Following along with our recent warning to help manage expectations for anyone interested in working with us, we’re also going to re-iterate today our policy on posting sample essays.
Our policy is that we don’t do it.
This LinkedIn post by one of our favorite bschool professors anywhere, Adam Grant at Wharton, explains why. He covers a phenomena called “kleptomnesia” where people unconsciously “steal” ideas from others – and don’t even realize it .
We know that YOU would never intentionally plagiarize another person’s work.
However, if we were to post some other BSer’s essay and hold it up as “good” then we just know the temptation would be too great not to try and mimic it. You would of course write it in your own words, with your own life circumstances or career goals or whatever inserted in place of the details that the original author included.
The thing is, though, intrepid Brave Supplicant, that when we see a “good” essay – especially if it’s for one of those very tricky and very personal questions like Stanford essay 1, “What matters most to you and why?” – then the REASON it’s good is almost always due to execution.
There’s no such thing as a template for writing essays*.
A long time ago there was all this brouhaha in the MBA admissions media over some candidate who made it into Stanford by writing about a tortilla in her “matters most” essay. Derrick Bolton (GSB admissions director) was asked about it in interviews, and they explicitly referenced it on their admissions website with a warning on how not to do things.
Today’s Stanford website warning is even more explicit:
Your application is strongest when your genuine voice remains intact. Let me provide a specific example.
Available for purchase online are “successful” essays purportedly written by prior Stanford admits. It would be unfortunate if you were to follow blindly those examples. Some were not strong in the first place; we admitted candidates despite, not because, of their essays in those cases. In addition, what “worked” for one applicant may not “work” for you — and you actually can do yourself a disservice when you try to force your own experiences and insights into someone else’s framework.

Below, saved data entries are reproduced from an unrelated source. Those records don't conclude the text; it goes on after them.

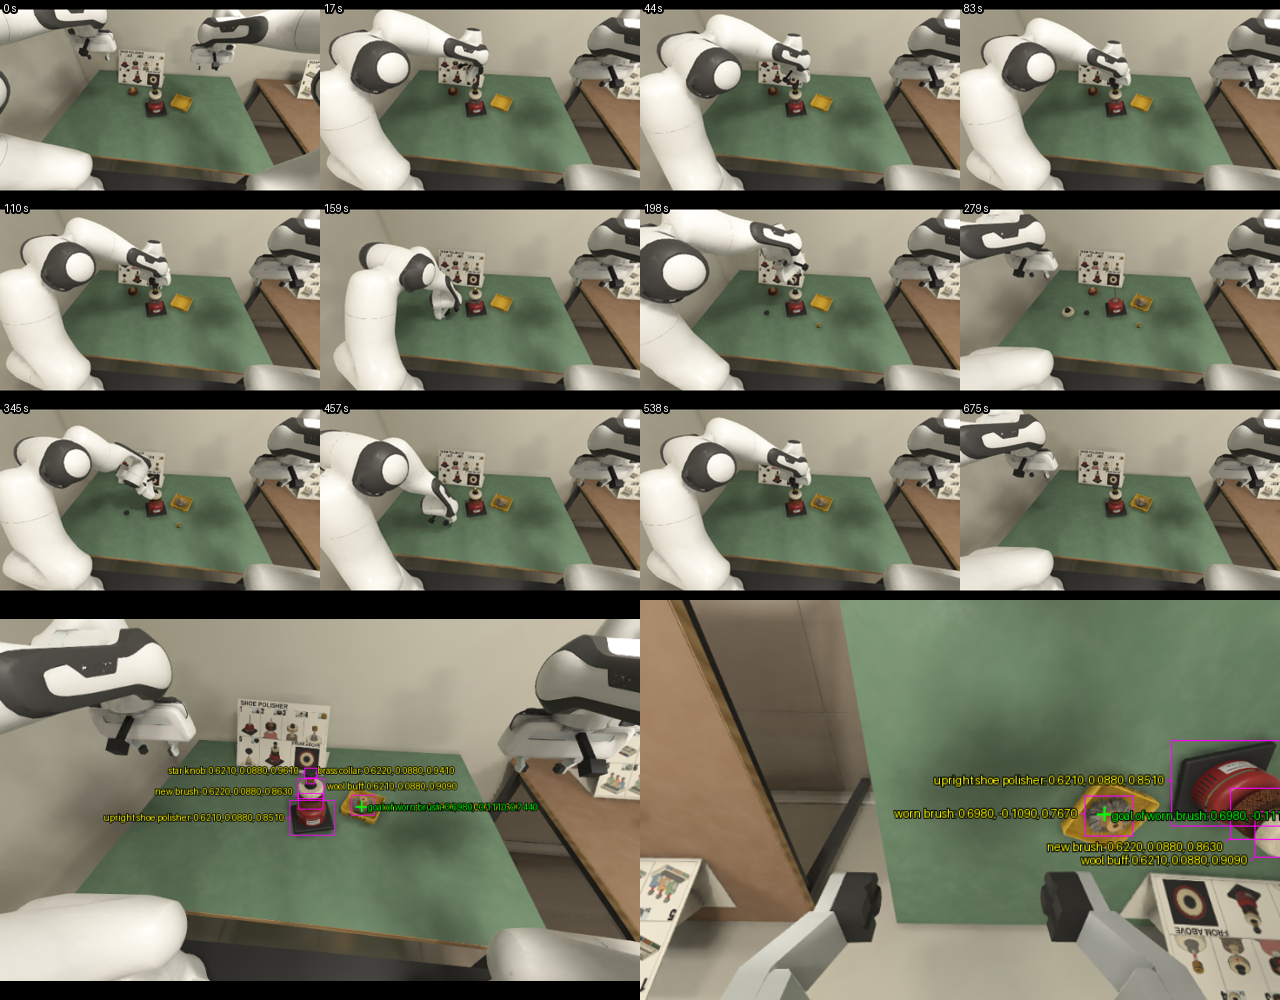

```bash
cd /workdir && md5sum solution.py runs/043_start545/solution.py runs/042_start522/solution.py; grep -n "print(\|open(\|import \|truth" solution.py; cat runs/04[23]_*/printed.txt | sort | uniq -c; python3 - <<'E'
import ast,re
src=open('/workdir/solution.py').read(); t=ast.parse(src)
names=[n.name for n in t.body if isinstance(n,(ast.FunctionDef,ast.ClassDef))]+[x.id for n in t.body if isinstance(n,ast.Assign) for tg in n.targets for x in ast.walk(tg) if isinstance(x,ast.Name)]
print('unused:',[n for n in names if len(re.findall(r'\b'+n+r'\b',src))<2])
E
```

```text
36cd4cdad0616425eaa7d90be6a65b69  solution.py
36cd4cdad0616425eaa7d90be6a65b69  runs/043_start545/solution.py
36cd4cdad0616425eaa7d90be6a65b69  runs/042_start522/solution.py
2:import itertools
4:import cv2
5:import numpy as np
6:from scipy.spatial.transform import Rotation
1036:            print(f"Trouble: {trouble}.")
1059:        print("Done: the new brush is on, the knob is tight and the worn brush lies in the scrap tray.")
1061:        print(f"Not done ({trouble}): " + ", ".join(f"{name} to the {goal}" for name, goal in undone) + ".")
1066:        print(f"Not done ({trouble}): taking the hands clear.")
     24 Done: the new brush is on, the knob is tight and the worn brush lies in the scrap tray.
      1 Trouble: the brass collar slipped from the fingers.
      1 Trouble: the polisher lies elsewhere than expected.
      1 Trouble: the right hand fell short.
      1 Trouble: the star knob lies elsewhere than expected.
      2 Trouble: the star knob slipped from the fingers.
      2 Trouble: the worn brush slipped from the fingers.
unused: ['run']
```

Yeah, it’s gotta suck mightily that the service selling those “sample” essays was started by a GSB alum. Some HBS students started a similar service awhile back, too – using their FIELD project funding no less – but it seems that business idea petered out as we can’t find them on the web anymore (and no we won’t link to such sites sorry).
We most frequently get the request for a “sample” essay from a client who’s gotten a couple rounds of feedback from us, either on essays or on the preliminary steps of the App Accelerators through the Complete Essay Package, where we keep saying, “No, this is off target” and “This type of content won’t help you” – and they get exasperated and ask “What do you want from me??” and request us to direct them to examples of how to do it.
But the essays that stand out the most are ones that are – you guessed it – authentic.
You’re probably tired of hearing that. And maybe you don’t know what it means to write an “authentic” essay.
What we can tell you is that it will likely require many drafts and many rounds of revision – many more than you would expect. Especially if we’re talking the “matters most” essay.
The person who’s struggling with the process of writing essays so much that they throw their hands up in frustration and ask for a “sample”…. That person is on the edge of a breakthrough. This stuff ain’t easy. It requires wrestling with your material and figuring out how to articulate the things that makes you you. OF COURSE it’s going to be challenging.
And here’s a secret: The best essays are the ones that are born from that struggle.
We wish it were different. It would be wonderful to just tap a magic wand atop your head and anoint you an expert essay-writer.
But we can’t do that. Maybe someday they’ll invent a pill for it.
For now, it’s just going to require you rolling up your sleeves and getting your hands dirty in this stuff.
*While this is a true statement, we do provide guidance in several of the school essay guides about an ideal way to structure your thoughts on the page, in terms of what to open with, what should go next, etc.; the Columbia MBA essay guide in particular includes some of this for their goals essay.
levieillard says
While it was an emotional challenge to work through the Essay Decimator, it was actually harder for me to accept that there was no picture of “what good looks like” to work from.
Yet, it was worth it. My essays were authentic, and I had sweat equity ownership of my own writing.
essaysnark says
It’s so true! The process is never easy (at least, not for the first set of essays) yet we often hear people say that when they go to submit, they feel good about it because no matter how it turns out, they really communicated something important in the app.
Eaglenoodle says
The fact that essays are not evaluated in a vacuum limits the usefulness of looking at other applicants’ successful essays. Just because the transgendered paraplegic minority ex-Navy Seal non-profit startup founder got into Harvard and Stanford with a crayon drawing of his rescue beagle doesn’t mean you will.
essaysnark says
“Just because the transgendered paraplegic minority ex-Navy Seal non-profit startup founder got into Harvard and Stanford with a crayon drawing of his rescue beagle doesn’t mean you will.”
This may be the best sentence ever written on the entire Internet. Or at least this blahg.